Une étude récemment achevée par l'entreprise bernoise Meteotest en collaboration avec des partenaires américains(Clean Power Research et State University of New York at Albany) montre entre autres qu'il n'en est rien. Le mot d'ordre est "Firm PV Power". Il s'agit de l'électricité PV qui est pour ainsi dire garantie disponible toute l'année, qu'elle soit produite et utilisée directement ou qu'elle soit stockée temporairement. L'étude montre comment le PV en Suisse peut apporter une contribution efficace et économique à la production future d'électricité à partir d'énergies renouvelables (ER). En tenant compte des ressources hydroélectriques flexibles, les configurations optimales de PV/batterie ont été analysées afin de pouvoir ainsi couvrir les besoins croissants en électricité du pays pour chaque heure de l'année au coût le plus bas possible. Et ce, en renonçant totalement à la production d'électricité d'origine nucléaire.

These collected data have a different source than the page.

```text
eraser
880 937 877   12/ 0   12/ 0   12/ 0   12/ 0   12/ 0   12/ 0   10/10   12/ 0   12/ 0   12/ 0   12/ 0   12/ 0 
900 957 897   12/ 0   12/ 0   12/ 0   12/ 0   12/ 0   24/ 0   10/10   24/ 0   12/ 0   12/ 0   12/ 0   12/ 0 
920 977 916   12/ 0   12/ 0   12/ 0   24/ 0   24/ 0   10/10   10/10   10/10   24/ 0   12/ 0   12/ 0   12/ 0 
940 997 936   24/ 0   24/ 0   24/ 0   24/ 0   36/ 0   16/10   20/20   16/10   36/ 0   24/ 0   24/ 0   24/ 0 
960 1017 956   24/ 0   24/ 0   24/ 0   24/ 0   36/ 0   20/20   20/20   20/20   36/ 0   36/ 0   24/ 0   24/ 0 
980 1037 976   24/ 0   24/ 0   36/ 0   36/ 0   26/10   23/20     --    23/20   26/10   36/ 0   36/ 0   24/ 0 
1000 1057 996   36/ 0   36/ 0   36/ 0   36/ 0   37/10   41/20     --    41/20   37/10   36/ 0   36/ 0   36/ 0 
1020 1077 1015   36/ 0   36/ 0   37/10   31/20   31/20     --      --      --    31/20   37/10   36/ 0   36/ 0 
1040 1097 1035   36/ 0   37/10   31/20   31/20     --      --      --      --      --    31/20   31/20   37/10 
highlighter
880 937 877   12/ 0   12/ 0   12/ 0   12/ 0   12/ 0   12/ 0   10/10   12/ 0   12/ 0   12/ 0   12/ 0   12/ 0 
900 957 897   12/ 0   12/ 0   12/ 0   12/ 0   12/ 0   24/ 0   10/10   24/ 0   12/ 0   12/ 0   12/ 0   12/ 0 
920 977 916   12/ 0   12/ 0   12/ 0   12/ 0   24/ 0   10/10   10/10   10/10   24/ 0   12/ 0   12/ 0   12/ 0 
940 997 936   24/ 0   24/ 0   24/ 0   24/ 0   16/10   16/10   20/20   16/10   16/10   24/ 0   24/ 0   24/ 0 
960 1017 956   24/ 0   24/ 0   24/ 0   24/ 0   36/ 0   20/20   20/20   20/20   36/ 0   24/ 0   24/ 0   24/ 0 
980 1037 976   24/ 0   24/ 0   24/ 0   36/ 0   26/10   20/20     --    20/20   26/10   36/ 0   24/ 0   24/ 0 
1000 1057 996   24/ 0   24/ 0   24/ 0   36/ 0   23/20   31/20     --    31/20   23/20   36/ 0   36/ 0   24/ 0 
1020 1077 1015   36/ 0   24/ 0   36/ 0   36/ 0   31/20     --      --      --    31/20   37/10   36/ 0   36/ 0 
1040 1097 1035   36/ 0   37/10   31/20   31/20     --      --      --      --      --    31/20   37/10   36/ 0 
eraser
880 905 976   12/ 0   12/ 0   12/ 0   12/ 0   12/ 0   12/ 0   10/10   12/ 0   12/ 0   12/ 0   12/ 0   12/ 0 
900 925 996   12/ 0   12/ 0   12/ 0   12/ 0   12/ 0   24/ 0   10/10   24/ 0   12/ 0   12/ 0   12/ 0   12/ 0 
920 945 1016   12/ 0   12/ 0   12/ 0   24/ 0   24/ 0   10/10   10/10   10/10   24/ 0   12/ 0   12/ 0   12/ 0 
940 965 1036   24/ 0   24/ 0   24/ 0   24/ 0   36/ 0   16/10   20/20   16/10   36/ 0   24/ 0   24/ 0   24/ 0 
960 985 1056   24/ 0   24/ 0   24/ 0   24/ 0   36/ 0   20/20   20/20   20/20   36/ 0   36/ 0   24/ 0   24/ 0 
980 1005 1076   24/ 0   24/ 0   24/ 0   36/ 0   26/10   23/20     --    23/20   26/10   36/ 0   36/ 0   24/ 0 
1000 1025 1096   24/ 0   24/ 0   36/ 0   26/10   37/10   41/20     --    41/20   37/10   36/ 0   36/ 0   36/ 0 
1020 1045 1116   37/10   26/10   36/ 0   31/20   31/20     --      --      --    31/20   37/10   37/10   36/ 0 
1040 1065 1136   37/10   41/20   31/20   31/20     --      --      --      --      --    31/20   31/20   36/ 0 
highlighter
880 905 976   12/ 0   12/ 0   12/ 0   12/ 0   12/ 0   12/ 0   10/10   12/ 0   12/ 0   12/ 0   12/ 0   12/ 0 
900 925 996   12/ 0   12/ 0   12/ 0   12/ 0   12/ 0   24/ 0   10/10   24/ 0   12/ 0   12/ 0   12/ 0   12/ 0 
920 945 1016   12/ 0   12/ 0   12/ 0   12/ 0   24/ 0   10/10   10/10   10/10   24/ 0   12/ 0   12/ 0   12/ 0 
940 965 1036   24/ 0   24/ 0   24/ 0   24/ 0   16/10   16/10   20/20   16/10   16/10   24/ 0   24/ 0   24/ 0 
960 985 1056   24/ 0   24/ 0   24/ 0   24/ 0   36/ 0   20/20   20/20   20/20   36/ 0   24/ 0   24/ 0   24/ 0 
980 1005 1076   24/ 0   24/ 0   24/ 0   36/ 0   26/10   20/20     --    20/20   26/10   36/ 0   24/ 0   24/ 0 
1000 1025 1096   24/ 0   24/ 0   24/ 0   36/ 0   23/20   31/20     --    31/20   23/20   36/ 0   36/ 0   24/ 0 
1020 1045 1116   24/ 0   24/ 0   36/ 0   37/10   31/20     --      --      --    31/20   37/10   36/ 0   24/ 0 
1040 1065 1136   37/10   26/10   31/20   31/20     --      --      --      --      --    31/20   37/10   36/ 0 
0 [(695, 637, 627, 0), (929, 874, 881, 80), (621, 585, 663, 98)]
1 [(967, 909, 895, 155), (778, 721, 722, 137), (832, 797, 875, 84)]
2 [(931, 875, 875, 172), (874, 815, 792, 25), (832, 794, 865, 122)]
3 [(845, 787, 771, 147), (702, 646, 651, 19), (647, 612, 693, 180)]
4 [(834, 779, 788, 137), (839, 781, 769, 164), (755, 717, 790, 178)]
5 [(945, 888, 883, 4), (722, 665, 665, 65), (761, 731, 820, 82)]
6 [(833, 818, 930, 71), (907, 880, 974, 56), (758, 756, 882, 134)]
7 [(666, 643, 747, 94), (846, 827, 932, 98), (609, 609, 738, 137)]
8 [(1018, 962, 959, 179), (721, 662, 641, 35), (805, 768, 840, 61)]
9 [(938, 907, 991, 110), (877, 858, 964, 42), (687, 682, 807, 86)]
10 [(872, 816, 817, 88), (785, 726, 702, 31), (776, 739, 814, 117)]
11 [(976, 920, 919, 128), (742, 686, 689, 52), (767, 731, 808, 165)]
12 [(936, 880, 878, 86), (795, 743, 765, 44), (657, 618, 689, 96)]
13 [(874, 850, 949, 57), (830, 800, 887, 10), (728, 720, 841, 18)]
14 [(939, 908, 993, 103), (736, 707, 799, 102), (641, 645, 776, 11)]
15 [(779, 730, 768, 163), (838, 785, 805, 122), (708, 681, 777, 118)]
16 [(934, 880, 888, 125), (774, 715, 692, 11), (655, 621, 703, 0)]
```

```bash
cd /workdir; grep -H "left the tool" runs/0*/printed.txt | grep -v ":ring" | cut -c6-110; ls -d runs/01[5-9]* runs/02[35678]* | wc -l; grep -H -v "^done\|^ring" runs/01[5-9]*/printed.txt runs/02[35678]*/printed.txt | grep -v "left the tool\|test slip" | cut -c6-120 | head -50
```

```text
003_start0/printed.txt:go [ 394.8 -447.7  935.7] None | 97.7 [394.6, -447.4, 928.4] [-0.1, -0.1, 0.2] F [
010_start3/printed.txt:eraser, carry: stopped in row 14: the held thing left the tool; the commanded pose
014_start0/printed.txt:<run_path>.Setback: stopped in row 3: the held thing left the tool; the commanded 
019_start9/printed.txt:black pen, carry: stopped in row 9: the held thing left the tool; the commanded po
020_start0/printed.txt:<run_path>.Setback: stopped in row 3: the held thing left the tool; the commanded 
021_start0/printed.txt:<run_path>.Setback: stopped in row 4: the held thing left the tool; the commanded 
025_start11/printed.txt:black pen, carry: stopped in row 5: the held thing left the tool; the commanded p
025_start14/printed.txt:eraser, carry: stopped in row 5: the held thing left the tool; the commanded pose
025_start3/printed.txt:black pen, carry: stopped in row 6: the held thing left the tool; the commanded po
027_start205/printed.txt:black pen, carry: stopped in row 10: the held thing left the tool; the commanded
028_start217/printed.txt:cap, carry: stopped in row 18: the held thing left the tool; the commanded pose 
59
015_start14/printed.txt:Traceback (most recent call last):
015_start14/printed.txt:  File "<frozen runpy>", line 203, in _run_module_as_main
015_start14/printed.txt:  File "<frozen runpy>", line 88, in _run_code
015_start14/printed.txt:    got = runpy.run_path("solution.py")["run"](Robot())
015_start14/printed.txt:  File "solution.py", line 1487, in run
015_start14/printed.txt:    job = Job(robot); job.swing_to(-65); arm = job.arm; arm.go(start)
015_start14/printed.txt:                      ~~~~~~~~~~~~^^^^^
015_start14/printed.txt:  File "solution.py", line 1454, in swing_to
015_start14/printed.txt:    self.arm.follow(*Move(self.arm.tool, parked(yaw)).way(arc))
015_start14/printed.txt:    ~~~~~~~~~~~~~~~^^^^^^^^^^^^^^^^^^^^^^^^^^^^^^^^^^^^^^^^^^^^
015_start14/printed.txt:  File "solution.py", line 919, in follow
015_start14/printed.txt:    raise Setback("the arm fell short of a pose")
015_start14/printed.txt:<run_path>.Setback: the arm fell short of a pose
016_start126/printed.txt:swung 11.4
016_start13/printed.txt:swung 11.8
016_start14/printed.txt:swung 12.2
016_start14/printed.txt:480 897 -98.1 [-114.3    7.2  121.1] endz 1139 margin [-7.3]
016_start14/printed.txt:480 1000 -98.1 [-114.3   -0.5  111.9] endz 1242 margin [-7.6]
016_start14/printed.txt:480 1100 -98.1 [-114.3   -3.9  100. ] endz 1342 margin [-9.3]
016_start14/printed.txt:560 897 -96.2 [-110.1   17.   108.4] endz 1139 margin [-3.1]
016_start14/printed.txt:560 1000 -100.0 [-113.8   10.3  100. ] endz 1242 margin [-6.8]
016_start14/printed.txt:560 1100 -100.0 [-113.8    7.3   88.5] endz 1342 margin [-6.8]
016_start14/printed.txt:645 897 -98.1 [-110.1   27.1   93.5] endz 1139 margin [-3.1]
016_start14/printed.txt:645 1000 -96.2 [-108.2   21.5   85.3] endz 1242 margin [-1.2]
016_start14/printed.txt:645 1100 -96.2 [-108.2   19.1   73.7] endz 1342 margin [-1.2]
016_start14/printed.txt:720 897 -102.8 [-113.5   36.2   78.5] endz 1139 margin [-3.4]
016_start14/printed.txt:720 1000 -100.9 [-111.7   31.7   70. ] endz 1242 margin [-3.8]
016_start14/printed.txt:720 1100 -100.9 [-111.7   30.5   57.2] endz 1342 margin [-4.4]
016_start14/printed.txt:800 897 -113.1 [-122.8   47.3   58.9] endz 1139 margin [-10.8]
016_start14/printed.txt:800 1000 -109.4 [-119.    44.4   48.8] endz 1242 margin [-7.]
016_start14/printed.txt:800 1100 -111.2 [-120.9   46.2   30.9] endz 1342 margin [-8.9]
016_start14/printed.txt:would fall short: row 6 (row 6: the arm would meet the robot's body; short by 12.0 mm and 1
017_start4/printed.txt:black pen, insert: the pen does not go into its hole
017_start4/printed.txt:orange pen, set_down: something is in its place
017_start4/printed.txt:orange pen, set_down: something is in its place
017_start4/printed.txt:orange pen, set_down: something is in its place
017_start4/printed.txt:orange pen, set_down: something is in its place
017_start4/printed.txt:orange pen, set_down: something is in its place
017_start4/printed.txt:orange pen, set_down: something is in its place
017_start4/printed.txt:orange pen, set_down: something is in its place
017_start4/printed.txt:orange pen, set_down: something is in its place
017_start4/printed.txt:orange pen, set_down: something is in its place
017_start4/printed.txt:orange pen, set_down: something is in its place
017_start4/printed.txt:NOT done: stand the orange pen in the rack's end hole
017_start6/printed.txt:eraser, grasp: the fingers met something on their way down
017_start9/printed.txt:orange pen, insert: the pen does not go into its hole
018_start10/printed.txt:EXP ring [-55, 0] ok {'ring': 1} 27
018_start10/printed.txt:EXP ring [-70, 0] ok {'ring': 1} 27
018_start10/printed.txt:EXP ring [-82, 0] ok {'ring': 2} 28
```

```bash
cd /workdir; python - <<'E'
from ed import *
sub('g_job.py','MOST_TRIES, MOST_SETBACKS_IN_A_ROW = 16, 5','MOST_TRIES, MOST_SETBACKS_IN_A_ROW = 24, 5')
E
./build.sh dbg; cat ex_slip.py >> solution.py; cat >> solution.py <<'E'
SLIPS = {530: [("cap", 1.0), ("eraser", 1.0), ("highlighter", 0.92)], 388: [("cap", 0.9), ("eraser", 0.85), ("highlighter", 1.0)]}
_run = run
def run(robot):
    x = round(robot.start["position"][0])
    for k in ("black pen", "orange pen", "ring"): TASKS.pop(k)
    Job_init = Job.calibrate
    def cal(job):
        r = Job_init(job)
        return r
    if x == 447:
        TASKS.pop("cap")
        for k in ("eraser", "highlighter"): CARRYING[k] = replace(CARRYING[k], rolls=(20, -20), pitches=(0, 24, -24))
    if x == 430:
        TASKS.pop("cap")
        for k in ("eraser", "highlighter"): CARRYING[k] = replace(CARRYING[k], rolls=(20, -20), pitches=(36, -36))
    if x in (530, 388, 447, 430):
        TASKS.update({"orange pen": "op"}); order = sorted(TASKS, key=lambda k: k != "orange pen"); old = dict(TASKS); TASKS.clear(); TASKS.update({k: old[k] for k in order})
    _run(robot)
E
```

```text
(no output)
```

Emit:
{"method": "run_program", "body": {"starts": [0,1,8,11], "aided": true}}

Nous avons étudié 24 scénarios à forte proportion d'ER, dans lesquels le PV et l'hydroélectricité couvriraient la majeure partie des besoins en électricité du pays. Les scénarios se basent sur les perspectives énergétiques 2050+. Ils diffèrent principalement en ce qui concerne l'importation d'électricité et les coûts de production des batteries et du PV, pour lesquels il existe de grandes incertitudes quant aux niveaux de prix pour 2050. La modélisation se base sur les valeurs horaires de la production et de la charge d'électricité des années 2018-2020.
Comme le stockage de l'électricité a également un coût et qu'il est plus cher que la production avec le PV, il existe un optimum entre l'ajout de stockage supplémentaire et un surdimensionnement du PV. L'étude part donc du principe qu'une partie de la production PV ne sera pas utilisée directement et devra être régulée. Notre analyse montre que, selon les scénarios, entre 10 et 20 % de l'énergie des installations PV seraient optimalement régulés. Dans les scénarios avec peu d'importation, un réglage plus important serait nécessaire. régler 10-20% de l'énergie signifie que la puissance maximale de pointe des installations PV serait réduite d'environ 40-50%.
En fonction des prévisions de coûts futurs pour le PV et les batteries et selon l'importance de la contribution des ressources régulables nationales ou importées, nous montrons dans notre étude que les coûts de production d'électricité dans ces scénarios se situeraient entre 6 et 8 centimes par kWh dans le réseau suisse. Cela correspond à peu près aux prix du marché jusqu'à la mi-2021 et est bien inférieur aux prix actuels du marché.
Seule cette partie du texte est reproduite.